四十六話
翌週。
私は、再度、例の邸宅に来ていた。
どこかスッキリしたマルティナが私を奥へと案内する。彼女は引っ越し準備に大忙しだと、苦笑してみせた。どうやら灰被り嬢の継母は、中央を離れて田舎に遁世するらしい。
灰被り嬢の継母の部屋に、今度は、正面からたどり着く。
部屋の中では、継母が長椅子に腰掛けて私を待っていた。
長椅子にすわっているのに、ちっともくつろいでいるようには見えない。背筋がぴんと張っている。
「ほんとうによかったんですか?」
挨拶もしない、出し抜けな私の問いかけに、継母もぎろりと大きな目で睨む。
「唆したのはあなたでしょう。いいのです。いい気味でした」
そして、小さく息をついた。
「もっとはやく、この屋敷からでるべきだったのですわ」
あの月夜の出ている晩。
私は彼女と約束を交わしていた。
「『悪者』になってください。あなたの望み通りでしょう?」
悪役になること。
それを私が提案し、彼女が了解した。
「わかりました。いいでしょう」
意地悪な継母は、もはや意地悪な継母以外にはなれない。
そして彼女はそのことに毅然と胸をはった。
「ただし、交換条件はまもってちょうだい。
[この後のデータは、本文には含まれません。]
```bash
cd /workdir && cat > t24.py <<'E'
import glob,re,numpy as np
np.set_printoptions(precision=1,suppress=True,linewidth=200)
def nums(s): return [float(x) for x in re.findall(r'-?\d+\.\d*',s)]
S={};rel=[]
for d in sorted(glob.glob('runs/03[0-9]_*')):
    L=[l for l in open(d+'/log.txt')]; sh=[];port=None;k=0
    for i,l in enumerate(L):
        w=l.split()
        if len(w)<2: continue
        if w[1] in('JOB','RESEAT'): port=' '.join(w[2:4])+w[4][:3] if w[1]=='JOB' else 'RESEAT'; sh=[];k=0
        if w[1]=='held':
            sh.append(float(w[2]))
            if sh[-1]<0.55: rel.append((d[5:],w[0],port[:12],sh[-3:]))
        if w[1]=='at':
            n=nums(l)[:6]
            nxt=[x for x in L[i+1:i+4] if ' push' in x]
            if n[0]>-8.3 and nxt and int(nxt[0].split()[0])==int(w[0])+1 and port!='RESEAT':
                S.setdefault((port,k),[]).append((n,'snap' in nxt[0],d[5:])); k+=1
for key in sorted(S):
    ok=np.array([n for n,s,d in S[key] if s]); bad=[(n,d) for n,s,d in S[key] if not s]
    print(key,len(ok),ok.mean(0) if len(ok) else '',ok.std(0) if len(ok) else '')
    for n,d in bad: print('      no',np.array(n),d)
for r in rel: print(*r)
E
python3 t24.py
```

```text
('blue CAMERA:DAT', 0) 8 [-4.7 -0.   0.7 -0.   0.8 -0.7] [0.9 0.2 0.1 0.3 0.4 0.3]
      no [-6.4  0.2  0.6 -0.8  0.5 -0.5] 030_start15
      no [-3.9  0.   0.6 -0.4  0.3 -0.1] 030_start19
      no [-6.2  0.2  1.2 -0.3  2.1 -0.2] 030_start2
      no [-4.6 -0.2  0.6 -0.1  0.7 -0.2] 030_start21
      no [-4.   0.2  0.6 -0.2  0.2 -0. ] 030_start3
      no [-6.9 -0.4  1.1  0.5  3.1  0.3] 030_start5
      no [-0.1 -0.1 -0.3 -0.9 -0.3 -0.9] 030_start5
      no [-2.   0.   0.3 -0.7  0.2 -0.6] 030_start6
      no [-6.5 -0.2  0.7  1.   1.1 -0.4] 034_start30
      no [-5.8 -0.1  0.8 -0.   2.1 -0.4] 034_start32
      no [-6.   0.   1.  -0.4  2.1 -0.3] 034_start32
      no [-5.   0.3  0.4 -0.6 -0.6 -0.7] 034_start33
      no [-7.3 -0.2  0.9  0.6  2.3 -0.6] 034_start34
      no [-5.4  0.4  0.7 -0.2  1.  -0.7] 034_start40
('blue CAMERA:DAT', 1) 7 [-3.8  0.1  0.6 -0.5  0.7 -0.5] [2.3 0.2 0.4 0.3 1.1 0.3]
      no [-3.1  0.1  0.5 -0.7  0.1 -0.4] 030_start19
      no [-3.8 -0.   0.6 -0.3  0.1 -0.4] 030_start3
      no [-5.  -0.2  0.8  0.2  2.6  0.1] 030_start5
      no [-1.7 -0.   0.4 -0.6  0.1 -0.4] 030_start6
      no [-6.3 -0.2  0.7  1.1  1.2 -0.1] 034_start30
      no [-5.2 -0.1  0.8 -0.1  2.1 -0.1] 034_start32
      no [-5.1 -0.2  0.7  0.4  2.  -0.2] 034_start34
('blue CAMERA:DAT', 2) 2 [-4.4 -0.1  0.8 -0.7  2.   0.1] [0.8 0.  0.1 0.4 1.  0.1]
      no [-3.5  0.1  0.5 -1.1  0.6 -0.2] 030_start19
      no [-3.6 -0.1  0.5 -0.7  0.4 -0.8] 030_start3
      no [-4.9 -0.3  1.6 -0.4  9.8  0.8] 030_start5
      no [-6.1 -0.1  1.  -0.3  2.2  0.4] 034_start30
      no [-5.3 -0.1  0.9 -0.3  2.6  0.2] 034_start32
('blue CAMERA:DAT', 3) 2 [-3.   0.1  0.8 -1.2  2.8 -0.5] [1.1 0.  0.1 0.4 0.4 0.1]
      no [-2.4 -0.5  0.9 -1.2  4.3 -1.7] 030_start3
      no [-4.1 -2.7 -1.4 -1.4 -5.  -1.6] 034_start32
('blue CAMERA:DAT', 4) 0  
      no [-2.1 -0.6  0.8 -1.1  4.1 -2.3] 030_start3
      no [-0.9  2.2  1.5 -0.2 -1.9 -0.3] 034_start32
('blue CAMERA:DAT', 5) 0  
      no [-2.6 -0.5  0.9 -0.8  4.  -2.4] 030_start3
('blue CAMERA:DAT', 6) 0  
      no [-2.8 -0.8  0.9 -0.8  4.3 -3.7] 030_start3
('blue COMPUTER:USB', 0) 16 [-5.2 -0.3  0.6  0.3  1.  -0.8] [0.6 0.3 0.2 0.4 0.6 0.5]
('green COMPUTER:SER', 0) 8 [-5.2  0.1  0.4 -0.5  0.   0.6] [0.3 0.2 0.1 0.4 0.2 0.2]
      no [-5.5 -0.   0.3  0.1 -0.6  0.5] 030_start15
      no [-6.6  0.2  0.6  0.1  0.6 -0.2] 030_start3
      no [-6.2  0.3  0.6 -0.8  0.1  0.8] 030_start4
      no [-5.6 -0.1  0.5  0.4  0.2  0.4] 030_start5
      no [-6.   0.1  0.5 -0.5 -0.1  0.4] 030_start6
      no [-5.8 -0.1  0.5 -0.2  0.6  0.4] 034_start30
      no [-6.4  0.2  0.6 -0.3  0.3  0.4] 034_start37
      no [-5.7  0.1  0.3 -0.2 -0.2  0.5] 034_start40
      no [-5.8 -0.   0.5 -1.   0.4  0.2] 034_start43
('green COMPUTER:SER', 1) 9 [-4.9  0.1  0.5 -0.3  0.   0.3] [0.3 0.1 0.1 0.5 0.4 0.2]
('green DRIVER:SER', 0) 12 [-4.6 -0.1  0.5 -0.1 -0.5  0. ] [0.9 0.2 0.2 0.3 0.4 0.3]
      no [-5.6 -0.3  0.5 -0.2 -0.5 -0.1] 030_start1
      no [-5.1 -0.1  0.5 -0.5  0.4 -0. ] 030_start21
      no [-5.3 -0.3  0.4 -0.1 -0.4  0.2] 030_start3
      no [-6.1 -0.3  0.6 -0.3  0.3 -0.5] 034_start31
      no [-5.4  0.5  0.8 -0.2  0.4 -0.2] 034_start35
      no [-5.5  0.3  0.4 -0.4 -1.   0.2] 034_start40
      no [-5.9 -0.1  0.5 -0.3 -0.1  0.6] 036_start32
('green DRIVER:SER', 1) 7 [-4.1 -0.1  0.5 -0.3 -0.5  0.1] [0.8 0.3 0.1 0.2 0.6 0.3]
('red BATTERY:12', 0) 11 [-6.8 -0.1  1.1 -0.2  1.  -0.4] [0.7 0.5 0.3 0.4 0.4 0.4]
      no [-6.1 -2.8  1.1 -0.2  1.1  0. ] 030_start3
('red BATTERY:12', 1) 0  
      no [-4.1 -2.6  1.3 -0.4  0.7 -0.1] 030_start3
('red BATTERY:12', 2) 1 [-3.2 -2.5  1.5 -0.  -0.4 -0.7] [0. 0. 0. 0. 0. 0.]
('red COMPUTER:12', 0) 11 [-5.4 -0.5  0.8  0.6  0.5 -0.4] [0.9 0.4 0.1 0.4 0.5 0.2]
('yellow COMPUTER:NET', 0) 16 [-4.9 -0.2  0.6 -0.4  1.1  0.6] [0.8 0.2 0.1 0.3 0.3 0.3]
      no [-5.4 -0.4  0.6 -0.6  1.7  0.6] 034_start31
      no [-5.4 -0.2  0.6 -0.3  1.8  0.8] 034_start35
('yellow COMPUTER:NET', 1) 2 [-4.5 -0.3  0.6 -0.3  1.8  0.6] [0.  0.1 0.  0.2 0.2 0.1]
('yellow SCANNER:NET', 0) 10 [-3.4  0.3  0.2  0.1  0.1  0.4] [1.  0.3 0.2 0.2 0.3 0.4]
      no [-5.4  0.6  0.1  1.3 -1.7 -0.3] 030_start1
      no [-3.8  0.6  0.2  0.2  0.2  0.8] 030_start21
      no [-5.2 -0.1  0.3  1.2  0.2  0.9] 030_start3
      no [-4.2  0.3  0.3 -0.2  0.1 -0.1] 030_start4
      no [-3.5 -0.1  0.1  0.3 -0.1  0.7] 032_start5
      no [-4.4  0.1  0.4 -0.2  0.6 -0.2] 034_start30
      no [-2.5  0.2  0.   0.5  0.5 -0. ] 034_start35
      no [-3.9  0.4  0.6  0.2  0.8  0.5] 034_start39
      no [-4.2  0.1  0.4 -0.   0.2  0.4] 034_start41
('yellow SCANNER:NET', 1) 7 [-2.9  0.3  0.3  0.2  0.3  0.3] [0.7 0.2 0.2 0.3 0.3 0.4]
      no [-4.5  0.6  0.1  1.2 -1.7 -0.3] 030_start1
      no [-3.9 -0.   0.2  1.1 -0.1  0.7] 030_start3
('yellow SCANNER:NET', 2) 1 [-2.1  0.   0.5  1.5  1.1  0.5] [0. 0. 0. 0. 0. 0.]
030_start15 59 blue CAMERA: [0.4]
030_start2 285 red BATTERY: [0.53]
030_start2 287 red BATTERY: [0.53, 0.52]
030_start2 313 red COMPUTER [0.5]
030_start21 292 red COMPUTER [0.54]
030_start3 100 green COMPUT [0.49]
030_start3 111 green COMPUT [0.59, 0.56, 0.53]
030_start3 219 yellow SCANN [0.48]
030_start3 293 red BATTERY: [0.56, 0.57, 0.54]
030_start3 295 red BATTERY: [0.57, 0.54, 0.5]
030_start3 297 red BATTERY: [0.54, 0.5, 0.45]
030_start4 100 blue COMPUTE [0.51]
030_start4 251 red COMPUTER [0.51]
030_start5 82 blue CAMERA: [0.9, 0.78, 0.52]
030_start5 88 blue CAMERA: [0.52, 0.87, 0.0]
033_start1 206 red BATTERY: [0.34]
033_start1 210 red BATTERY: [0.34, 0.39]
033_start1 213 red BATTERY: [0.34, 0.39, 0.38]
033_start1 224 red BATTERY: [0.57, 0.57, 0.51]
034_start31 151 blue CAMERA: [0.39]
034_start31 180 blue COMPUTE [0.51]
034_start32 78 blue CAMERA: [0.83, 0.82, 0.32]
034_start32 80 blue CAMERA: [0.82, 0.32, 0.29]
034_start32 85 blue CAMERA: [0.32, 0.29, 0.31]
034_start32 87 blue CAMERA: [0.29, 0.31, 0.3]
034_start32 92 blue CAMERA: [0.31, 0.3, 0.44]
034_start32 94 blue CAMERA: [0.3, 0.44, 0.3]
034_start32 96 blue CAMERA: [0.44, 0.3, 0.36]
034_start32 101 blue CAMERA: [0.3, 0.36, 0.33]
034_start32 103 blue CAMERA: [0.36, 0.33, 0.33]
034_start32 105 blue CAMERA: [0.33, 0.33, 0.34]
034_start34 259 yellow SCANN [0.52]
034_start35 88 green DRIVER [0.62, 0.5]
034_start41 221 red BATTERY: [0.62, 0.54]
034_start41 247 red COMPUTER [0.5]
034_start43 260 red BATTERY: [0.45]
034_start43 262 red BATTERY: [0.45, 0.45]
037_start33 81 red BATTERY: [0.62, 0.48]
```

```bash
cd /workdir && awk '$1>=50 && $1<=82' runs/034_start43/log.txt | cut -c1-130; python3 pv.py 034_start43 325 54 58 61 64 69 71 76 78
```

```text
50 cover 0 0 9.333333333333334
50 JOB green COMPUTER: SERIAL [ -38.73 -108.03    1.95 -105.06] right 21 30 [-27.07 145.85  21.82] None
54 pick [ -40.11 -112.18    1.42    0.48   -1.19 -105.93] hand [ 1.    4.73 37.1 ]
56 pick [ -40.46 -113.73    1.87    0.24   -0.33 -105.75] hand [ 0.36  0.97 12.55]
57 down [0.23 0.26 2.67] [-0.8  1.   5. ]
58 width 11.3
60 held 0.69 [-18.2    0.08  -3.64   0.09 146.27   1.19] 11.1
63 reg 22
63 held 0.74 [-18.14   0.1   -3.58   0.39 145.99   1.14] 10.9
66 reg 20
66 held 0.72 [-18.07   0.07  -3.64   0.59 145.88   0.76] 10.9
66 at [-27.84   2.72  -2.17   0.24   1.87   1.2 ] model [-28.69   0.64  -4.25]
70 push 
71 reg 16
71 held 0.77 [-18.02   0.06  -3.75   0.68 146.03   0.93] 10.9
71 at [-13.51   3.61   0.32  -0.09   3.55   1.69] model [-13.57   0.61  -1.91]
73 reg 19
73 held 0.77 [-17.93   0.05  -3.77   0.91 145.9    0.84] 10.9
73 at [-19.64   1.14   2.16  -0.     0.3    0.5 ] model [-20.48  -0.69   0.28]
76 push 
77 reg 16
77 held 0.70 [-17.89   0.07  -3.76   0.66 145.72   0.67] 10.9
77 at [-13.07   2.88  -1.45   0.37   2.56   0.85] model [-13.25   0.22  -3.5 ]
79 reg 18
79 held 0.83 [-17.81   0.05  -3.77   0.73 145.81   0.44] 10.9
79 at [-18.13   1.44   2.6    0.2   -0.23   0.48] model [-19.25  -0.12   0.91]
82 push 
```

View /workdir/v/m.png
あの子にただで親切などしてやるものですか。それに気がつかせるつもりもないわ。一瞬でも、あの子がわたくしを母親だと慕うだなんていやよ」
「そこまで憎いですか?」
当然じゃない、と彼女はあざ笑った。
「私の唯一はあの人だったのに、彼はそうじゃなかったんだもの。彼はわたくしを愛してはいても、他の誰かと置き換えることができる程度だったのよ。わたくしは彼女が存在することを許さないわ」
「あなたの恋人は、灰被り嬢の父親は、酷い人ですね」
「ええ、そう。最低の男よ」
最初の夫より、よほどね。
継母はそう言って嗤った。
「さあ。約束を叶えてちょうだい」
望んでいた未来。
欲していた家族。
それを本当に望んでいたのは、結局誰だったのだろう?
「もちろんです。あなたに幸せな夢をみせましょう」
私は呪文を唱える。
長椅子にゆったりと横たわった彼女の周りを、やさしく、淡い光がとりかこむ。
「ゆっくりと、おやすみなさい」
継母は、ゆったりと瞼を閉じた。
夢の中では、きっとしあわせな少女として過ごせる事だろう。
完全に眠りについたのを確認して、部屋を出る。
マルティナがいたので、継母が眠りに就いたことを知らせておいた。
外に出ると、いつものようにまっさおな雲一つない空が広がっていた。